One look at the financial results of Coach (COH) provides a pretty clear indication that at least some people have been shopping. On Oct. 24, the company best known for its stylish and pricey handbags reported a 23% surge in sales for its first fiscal quarter, to $554 million. Meantime, net income hit $126 million for the period, up 34% compared with the same quarter a year earlier. "Congratulations on the great quarter," said analyst Margaret Major of Goldman Sachs (GS) during the company's earnings call.
So $800 suede handbags are flying off the shelves. What does that say about the mindset of the American consumer? It may say more than most people think. Coach has been broadening its reach in recent years, expanding its offerings of sub-$100 products and also opening stores far from major urban centers. In the conference call with investors and analysts, Chief Executive Lew Frankfort pointed out that the retailer opened 12 stores in the most recent quarter, including ones in Evansville, Ind.; Greenville, S.C.; South Bend, Ind.; and El Paso. "Thus far, the performance of these full-price, new stores are averaging (sales of) $2.5 million on an annualized basis well ahead of our plan," says Frankfort.
Investors are certainly cheering.
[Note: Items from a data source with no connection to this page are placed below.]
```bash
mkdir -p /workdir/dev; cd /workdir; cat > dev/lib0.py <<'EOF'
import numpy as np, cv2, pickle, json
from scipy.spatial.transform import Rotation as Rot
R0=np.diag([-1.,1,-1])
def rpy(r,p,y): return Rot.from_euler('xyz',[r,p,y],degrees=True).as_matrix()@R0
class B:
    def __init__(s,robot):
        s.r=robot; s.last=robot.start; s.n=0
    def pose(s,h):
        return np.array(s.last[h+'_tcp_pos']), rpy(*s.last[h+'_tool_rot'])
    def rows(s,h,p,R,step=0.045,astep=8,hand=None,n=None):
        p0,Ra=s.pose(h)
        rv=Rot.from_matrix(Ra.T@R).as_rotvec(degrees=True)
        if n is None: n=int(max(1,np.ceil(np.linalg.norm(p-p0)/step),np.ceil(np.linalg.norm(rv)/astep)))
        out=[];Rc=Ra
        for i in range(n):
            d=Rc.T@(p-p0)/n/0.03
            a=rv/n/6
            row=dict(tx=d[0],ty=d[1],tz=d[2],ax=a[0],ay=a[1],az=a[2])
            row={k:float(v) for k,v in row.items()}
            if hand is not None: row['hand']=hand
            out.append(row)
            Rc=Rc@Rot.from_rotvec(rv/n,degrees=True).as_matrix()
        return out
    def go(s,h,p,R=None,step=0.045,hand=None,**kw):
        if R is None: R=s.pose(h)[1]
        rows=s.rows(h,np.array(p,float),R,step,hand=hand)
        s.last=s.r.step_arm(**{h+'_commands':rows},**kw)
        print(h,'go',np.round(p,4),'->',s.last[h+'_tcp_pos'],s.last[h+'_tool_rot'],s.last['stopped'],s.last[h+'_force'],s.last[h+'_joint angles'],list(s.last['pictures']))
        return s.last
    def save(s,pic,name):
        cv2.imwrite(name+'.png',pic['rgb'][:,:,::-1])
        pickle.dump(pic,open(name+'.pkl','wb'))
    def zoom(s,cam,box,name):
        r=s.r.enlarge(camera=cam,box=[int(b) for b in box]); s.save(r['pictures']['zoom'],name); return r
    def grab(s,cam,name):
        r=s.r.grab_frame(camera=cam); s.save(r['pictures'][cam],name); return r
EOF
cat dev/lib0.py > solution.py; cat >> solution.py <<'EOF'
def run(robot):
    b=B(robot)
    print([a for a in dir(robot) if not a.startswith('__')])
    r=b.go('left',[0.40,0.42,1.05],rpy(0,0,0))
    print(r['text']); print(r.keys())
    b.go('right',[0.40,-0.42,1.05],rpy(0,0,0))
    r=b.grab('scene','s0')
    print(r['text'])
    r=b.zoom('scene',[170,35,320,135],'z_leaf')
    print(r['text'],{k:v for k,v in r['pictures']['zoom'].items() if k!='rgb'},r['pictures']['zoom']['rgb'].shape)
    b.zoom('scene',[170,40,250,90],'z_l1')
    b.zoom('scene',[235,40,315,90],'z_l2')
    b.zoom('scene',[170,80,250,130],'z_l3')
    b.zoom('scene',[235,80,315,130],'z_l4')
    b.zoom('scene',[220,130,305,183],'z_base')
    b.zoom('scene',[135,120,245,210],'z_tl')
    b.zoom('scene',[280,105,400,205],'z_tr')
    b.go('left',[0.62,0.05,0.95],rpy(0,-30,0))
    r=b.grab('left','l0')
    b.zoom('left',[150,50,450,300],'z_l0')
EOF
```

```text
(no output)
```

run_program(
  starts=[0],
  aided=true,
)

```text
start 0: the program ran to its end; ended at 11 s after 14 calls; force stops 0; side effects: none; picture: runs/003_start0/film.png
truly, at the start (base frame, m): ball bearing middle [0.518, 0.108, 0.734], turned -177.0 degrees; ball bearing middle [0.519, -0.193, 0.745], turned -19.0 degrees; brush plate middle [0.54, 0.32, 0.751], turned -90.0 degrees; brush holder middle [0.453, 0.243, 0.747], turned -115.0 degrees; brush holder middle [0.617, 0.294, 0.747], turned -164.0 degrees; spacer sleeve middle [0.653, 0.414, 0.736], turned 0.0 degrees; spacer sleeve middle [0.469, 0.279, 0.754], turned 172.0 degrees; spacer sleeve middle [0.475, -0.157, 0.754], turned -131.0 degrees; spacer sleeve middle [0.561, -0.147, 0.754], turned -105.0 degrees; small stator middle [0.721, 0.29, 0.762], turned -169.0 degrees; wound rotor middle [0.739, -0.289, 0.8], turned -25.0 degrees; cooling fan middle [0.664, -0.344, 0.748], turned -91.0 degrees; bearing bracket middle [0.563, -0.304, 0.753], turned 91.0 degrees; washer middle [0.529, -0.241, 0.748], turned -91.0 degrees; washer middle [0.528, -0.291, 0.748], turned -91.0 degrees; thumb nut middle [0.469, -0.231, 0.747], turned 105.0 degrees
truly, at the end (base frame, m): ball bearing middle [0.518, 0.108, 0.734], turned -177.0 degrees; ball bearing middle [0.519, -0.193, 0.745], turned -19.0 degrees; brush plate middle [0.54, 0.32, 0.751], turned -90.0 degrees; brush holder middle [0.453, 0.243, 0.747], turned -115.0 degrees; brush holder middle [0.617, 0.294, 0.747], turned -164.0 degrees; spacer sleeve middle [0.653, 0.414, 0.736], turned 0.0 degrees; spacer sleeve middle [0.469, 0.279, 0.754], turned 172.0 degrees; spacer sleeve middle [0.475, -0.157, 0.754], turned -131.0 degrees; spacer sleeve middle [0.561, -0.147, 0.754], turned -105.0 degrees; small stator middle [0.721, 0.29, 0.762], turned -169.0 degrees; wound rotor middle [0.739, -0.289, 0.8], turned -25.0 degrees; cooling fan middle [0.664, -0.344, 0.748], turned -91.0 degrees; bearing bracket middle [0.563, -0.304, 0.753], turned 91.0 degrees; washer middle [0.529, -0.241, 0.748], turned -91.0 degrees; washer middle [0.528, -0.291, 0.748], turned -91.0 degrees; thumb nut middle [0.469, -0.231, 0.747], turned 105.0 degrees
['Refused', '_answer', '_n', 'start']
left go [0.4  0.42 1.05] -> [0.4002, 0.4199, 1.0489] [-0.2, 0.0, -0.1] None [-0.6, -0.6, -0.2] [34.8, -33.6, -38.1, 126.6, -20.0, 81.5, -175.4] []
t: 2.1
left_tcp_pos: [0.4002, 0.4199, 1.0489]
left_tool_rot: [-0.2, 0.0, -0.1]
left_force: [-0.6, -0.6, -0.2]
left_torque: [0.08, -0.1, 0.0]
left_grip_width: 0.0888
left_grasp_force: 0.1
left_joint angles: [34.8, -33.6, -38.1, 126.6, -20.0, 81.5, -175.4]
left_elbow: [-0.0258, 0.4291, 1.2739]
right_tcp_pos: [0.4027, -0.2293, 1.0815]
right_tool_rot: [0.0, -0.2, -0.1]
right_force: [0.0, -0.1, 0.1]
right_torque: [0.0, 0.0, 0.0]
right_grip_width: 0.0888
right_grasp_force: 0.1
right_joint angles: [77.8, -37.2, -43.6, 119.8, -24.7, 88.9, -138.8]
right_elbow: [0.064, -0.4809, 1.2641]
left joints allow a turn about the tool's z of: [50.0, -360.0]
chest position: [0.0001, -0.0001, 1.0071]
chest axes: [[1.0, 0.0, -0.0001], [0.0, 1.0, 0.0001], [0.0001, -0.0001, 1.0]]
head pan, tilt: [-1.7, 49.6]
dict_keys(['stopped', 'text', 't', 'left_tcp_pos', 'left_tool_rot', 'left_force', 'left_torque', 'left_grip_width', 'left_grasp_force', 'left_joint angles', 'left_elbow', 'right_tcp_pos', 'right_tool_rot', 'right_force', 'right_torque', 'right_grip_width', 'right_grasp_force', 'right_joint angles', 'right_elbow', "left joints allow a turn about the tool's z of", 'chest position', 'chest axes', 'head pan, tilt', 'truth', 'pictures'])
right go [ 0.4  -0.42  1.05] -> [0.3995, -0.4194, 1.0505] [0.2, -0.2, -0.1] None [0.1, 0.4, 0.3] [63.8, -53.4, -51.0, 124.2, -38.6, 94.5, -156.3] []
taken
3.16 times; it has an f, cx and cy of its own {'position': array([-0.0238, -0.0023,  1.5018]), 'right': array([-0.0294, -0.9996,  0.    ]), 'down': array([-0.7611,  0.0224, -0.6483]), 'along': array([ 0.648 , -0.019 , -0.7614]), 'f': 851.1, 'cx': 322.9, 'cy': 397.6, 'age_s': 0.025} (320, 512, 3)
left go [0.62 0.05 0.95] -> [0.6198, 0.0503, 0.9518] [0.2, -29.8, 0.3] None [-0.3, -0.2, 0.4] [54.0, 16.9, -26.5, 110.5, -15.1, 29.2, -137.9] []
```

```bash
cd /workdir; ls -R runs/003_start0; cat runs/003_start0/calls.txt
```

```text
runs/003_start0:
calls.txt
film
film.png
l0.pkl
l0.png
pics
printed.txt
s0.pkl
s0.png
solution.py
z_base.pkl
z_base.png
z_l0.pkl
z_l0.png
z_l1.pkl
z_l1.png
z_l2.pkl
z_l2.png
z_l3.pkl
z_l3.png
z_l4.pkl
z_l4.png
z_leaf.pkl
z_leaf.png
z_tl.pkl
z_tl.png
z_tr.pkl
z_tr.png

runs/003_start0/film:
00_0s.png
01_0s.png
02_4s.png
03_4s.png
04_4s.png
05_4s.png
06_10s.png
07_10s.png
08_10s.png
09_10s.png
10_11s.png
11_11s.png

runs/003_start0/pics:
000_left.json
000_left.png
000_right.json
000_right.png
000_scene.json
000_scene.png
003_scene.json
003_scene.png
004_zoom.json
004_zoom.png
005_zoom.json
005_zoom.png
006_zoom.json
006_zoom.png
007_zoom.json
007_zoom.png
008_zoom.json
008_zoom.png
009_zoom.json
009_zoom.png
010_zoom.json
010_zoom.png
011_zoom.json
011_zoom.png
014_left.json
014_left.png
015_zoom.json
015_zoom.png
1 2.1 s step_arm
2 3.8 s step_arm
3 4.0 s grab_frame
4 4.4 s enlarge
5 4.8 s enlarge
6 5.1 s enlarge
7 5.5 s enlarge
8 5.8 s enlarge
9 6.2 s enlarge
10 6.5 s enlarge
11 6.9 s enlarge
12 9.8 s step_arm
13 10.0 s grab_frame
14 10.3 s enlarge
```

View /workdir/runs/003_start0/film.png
Coach's stock rose 8% during regular trading hours on Oct. 24, to close at $39.21. Share are up about 20% over the past year.
Healthy Labor Market
Clearly, shoppers are feeling pretty good. Consumer confidence is at its highest level in a year, nudged up by more than 10 consecutive weeks of falling gas prices. The University of Michigan reported that its consumer sentiment index jumped to 92.3 in October, from 85.4 in September. It was the highest reading since July, 2005.
At the same time the labor market is showing healthy signs. The unemployment rate fell to 4.6% last month, matching a five-year low, and workers' average hourly earnings rose 4% from September, 2005, matching the biggest gain in five years, according to the Labor Dept. With all the good economic news, expectations are high for the holiday season. "With gas prices coming down and consumer sentiment on the rise, shoppers want to celebrate the holidays in style," says CEO Tracy Mullin of National Retail Federation, a trade group based in Washington (see BusinessWeek.com, 10/9/06, "U.S.: Consumers Aren't Sweating the Housing Slump Yet").
All this may be brightening the mood at the Federal Reserve. Over the past few months, Chairman Ben Bernanke and his colleagues have been struggling with how to keep the economy on an even keel as housing prices slid and gasoline prices surged. Now, it looks as if consumers have managed to weather the troubles reasonably well, and, with prices at the gas pump on the decline, they're feeling a bit less stretched.
The Fed seems to have managed to dampen the exuberance in the housing market without smothering consumer spending. "The consumer's propensity to spend out of saved fuel bills is quite high," says Brian Bethune, an economist at financial analysis firm Global Insight (see BusinessWeek.com, 10/23/06, "Is Housing Out of the Woods?").
Falling Gas Prices
Tough questions remain. Among the most difficult is whether the Fed has tamped down the economy enough to wipe away inflation fears. The most recent report from the government shows inflation concerns are very much alive. Excluding food and energy, the consumer price index (CPI) rose 0.2% in September, the third straight monthly increase of that size, even though overall CPI declined 0.5%, reflecting the drop in gas prices.
The core CPI rose 2.9% in the 12 months ending in September. That's the highest level since February, 1996, and well above the Federal Reserve's "comfort zone," for core inflation of 1% to 2%. No wonder all eyes and ears are tuned in to what is being discussed at the two-day Federal Reserve meeting that will conclude on Oct. 24. The Fed has left the federal funds rate at 5.25% for two straight meetings and it is expected to do so again this week. What folks are straining to hear is whether that will again be the case at the next meeting.
A further interest-rate increase may indeed be necessary to fight inflation. But it may also have the effect of raining on the American consumer's shopping parade. Would it affect all those Coach shoppers, who have been swarming into the company's stores? The executives at Coach don't seem worried. CEO Frankfort says the company is looking to add 300 new stores in the next three years, starting with 30 new U.S. stores in the current fiscal 2007.